Could studios be held liable for being party to artistic liberties in the pursuit of surround mixes? There is nothing specific in the legal literature yet on the matter, but precedent seems to indicate that they could. Over the last three years, the Recording Industry Association of America (RIAA) has sued several large CD replicators on the grounds that they were manufacturing discs containing material that was not properly licensed. And the suits have been successful—RIAA has won over $25 million in judgments against some replicators, including a record $10 million from Americ Disc alone.
It's unlikely that anyone will try to fill in missing guitar parts of a Jimi Hendrix record with a ringer. But what happens when someone hires Jimmy Vivino to re-create the rhythm guitar part of a Foghat record from 1976 because the tape was damaged? "It's a matter of how significant the part is, and how it's represented," says Kraus.

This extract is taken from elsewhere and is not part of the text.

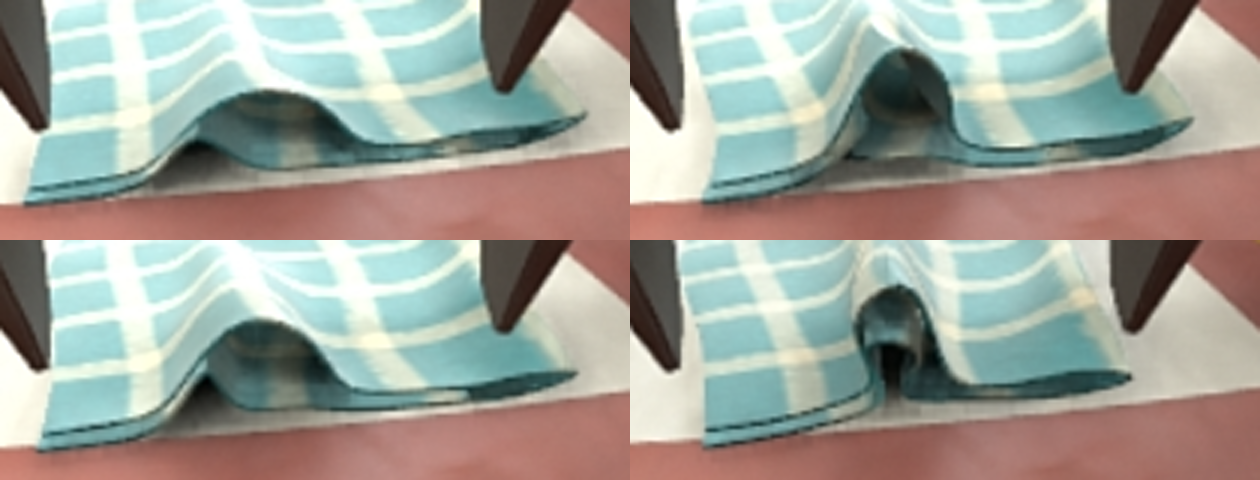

As Zuma Digital's Graboyes points out, regardless of who owns the rights to musical material, there needs to be some acknowledgment of the implicit right of the original artist to maintain the integrity of the original artistic vision. "On the other hand, though, we also have to realize that musicians are at the extreme end of the artistic temperament," he says, "and we have to find ways to balance those needs with the need to get work done. All the while, we have to keep in mind that the financial records are part of the documentation of the assets, too. There's a lot to watch out for."